Half-year tax collections rose by 14.5 per cent in the six months to December 2019, the fastest pace in five years, pointing to a gradual rebound in business performance on the back of fresh taxation measures.
The data Treasury Secretary Ukur Yatani released on Friday shows tax receipts climbed to Ksh779.32 billion in the July-December 2019 period from Ksh681.04 billion in the same period a year earlier.
The Ksh98.29 billion (14.51 per cent) jump came in the wake of the unrelenting war on tax cheats by the Kenya Revenue Authority (KRA).
The agency has from July rolled out what it calls a prosecution-led investigation strategy, buoyed by intelligence on operations of tax evasion rackets.
“We have a lot of information about what people are doing out there, and that’s why we are focusing on what we are calling prosecution-led enforcement because we have the evidence already,” KRA Deputy Commissioner for Enforcement and Investigations Edward Karanja said.
The collections in the first half of the current year ending in June represent 45.71 per cent of Ksh1.7 trillion revised full-year target set by the Treasury.
Taxes form the bulk of government’s revenue, which Mr Yatani has said rose 15.9 per cent year-on-year in the six months through December, without giving the actual collections.
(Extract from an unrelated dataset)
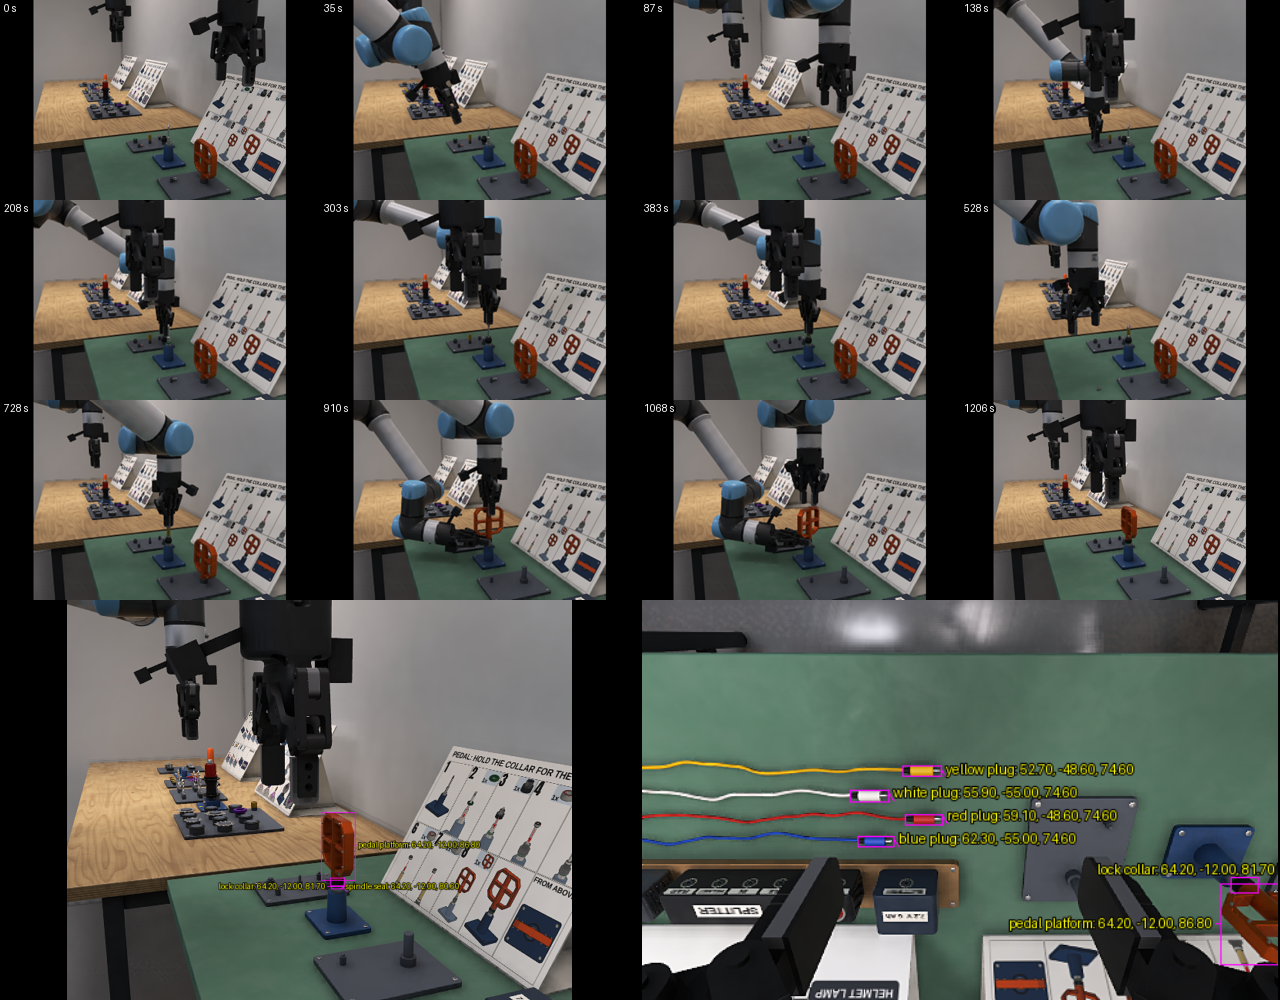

Mr Yatani, however, said ordinary revenue — comprising taxes and non-tax streams such as levies, rent of buildings, fines and forfeitures — missed target by Sh138.7 billion, largely on depressed collections from payroll (job) taxes.
“This growth was driven in part by a rebound effect, after the poor performance in the previous financial year as well as the effect of the tax policy measures introduced in the Finance Act 2019,” the government’s finance chief says in the draft 2020 Budget Policy Statement, which forms the basis for the Budget for the year starting July 2020.
Increased tax collections may also have benefited from full compliance with tax measures introduced in the Finance Act 2018, but which were bogged by lack of clarity in early days of implementation.
Some of the unclear measures, which prompted clarifications in Finance Act 2019 include a tax on dividends from untaxed profits or sale gains, withholding tax on demurrage charges and insurance premiums paid to foreigners as well as a tax on betting winnings, which were delayed by a court case.